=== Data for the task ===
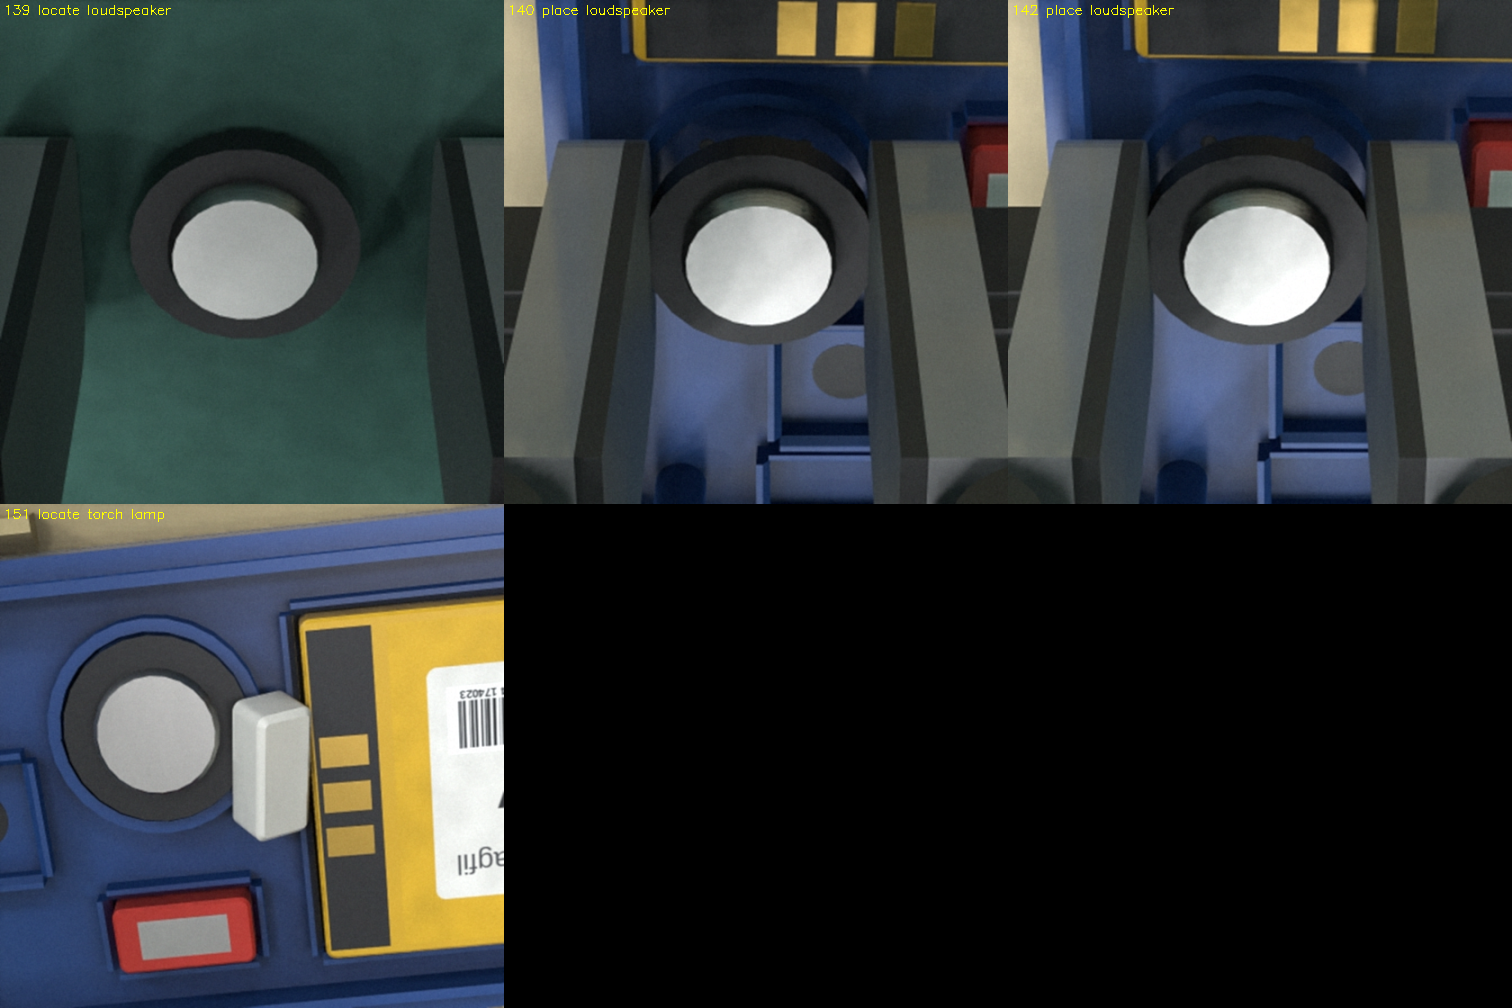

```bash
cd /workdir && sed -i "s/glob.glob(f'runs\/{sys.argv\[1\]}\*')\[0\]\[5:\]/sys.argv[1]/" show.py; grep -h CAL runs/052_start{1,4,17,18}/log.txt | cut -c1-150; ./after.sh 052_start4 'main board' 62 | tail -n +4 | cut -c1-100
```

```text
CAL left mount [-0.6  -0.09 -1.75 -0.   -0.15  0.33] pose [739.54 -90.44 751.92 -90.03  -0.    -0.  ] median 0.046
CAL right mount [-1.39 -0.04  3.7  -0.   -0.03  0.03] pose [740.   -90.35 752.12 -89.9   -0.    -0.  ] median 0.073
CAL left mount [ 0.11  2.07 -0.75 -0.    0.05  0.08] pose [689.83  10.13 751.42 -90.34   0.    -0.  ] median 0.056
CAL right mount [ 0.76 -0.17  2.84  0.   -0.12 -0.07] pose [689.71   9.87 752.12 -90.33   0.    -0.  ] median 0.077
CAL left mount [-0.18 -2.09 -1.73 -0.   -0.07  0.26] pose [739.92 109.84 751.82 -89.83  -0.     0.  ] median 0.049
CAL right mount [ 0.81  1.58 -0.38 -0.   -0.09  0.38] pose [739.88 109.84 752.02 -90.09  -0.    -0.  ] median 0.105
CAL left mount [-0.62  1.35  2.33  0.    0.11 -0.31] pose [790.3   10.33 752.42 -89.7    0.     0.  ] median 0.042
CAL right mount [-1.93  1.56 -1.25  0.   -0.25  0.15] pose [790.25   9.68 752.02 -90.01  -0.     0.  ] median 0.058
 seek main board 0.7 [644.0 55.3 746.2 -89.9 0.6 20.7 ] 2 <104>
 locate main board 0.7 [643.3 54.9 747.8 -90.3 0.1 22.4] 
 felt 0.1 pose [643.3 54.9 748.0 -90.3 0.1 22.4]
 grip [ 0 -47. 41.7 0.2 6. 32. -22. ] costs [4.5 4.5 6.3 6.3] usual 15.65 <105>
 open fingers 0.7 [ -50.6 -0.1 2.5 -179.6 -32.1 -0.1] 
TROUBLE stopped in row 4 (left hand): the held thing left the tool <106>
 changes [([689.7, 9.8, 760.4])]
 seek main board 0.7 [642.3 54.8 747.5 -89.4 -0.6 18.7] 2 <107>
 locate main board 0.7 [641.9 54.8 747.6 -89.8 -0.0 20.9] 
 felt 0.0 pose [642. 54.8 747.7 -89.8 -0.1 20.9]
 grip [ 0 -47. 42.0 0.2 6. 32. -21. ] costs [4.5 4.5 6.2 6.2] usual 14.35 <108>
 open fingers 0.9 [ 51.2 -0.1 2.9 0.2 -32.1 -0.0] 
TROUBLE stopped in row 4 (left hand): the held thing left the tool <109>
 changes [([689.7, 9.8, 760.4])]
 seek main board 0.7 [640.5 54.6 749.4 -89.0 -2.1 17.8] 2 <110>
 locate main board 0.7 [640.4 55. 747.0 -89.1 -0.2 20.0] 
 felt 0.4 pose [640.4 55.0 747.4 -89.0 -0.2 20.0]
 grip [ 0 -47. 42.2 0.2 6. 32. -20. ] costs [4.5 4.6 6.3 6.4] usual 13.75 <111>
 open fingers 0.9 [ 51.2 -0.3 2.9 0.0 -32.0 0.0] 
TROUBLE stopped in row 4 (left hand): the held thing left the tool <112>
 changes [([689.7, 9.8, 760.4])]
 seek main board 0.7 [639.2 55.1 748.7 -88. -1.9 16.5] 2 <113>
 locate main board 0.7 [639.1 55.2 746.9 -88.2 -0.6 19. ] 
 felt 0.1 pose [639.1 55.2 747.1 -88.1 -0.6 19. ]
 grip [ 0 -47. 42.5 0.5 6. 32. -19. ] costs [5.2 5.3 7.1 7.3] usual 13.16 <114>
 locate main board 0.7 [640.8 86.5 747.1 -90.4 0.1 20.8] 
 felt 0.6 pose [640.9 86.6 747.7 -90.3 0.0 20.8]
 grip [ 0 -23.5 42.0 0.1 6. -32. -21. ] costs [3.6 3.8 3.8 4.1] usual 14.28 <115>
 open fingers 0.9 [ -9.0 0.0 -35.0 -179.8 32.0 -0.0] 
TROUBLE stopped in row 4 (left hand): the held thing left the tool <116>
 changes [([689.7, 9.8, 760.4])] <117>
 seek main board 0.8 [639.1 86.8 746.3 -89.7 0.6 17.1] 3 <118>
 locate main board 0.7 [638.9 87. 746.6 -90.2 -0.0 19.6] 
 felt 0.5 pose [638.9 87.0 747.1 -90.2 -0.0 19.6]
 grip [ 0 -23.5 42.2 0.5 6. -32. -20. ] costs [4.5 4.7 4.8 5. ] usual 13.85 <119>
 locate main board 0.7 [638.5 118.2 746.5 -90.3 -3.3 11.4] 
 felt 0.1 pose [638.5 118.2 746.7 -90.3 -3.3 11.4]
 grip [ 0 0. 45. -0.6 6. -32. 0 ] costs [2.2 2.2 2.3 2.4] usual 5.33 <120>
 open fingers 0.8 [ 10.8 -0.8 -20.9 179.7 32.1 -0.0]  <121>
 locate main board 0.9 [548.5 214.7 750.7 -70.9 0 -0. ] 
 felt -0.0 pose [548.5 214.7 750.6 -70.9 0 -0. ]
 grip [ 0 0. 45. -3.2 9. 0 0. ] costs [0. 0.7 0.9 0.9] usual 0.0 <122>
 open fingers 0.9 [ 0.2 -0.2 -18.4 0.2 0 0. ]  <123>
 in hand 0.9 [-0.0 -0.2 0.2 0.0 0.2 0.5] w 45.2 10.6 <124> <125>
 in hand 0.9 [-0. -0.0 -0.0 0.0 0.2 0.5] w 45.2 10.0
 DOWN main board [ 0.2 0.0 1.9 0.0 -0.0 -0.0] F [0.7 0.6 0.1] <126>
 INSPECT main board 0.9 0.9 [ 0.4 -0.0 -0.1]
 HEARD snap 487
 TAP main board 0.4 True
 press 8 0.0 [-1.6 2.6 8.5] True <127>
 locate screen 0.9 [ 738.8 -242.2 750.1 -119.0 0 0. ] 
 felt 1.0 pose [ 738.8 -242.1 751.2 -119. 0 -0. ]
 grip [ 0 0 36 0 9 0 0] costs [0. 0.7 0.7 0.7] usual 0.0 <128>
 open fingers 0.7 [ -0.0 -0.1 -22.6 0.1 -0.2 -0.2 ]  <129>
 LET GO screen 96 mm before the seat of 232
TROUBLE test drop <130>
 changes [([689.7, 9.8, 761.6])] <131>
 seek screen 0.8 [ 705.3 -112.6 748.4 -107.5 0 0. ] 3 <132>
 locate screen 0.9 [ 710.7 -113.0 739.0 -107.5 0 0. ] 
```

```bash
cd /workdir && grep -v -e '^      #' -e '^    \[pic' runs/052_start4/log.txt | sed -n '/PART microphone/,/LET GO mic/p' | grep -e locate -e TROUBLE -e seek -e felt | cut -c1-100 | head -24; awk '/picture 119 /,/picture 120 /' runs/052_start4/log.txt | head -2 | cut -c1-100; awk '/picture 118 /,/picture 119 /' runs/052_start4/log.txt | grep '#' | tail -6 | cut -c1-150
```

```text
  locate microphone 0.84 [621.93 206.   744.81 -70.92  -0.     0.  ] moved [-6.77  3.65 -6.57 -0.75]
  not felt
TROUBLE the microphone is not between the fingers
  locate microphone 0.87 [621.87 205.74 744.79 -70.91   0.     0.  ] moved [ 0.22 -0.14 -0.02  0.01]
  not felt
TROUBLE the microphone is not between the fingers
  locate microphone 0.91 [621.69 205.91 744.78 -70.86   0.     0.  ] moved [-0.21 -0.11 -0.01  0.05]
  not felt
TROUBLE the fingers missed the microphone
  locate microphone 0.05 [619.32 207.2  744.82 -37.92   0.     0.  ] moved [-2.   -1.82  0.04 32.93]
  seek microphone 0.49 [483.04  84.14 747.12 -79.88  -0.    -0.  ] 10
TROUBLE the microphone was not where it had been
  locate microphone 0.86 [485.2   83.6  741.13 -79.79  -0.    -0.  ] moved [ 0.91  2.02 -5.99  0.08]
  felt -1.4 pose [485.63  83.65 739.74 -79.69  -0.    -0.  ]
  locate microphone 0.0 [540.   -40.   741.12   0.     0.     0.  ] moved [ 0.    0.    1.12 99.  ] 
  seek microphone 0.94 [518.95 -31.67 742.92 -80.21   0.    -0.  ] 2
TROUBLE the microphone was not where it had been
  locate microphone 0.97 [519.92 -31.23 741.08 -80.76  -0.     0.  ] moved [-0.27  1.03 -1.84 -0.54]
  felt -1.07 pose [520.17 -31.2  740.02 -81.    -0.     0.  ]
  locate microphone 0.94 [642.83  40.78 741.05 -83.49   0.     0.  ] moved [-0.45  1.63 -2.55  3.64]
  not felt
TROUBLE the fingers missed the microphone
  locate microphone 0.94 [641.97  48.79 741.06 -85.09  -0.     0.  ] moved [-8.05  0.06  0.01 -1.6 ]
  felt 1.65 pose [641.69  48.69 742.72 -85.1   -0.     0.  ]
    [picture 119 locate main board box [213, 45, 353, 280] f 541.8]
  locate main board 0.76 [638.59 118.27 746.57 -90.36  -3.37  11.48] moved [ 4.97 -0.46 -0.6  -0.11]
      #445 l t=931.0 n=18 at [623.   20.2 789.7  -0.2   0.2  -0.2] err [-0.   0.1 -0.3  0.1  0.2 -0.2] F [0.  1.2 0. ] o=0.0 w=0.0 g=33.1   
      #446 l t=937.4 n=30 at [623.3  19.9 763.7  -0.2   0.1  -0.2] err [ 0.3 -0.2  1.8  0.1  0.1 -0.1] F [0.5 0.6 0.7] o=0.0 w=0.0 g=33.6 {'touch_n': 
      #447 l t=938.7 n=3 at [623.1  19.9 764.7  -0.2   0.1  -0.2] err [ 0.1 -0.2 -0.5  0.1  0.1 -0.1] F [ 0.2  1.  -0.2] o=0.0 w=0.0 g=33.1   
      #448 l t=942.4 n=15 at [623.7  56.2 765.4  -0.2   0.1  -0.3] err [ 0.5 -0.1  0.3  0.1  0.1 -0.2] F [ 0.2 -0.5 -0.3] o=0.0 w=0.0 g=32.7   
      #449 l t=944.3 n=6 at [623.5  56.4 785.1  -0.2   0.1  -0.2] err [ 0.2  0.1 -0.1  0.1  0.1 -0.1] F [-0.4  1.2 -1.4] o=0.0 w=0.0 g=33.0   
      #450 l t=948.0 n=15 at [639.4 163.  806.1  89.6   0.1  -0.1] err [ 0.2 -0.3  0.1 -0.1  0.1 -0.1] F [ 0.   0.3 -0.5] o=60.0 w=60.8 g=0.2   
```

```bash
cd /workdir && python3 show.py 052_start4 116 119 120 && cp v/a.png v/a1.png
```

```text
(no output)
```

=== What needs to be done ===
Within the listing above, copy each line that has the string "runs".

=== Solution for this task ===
cd /workdir && sed -i "s/glob.glob(f'runs\/{sys.argv\[1\]}\*')\[0\]\[5:\]/sys.argv[1]/" show.py; grep -h CAL runs/052_start{1,4,17,18}/log.txt | cut -c1-150; ./after.sh 052_start4 'main board' 62 | tail -n +4 | cut -c1-100
cd /workdir && grep -v -e '^      #' -e '^    \[pic' runs/052_start4/log.txt | sed -n '/PART microphone/,/LET GO mic/p' | grep -e locate -e TROUBLE -e seek -e felt | cut -c1-100 | head -24; awk '/picture 119 /,/picture 120 /' runs/052_start4/log.txt | head -2 | cut -c1-100; awk '/picture 118 /,/picture 119 /' runs/052_start4/log.txt | grep '#' | tail -6 | cut -c1-150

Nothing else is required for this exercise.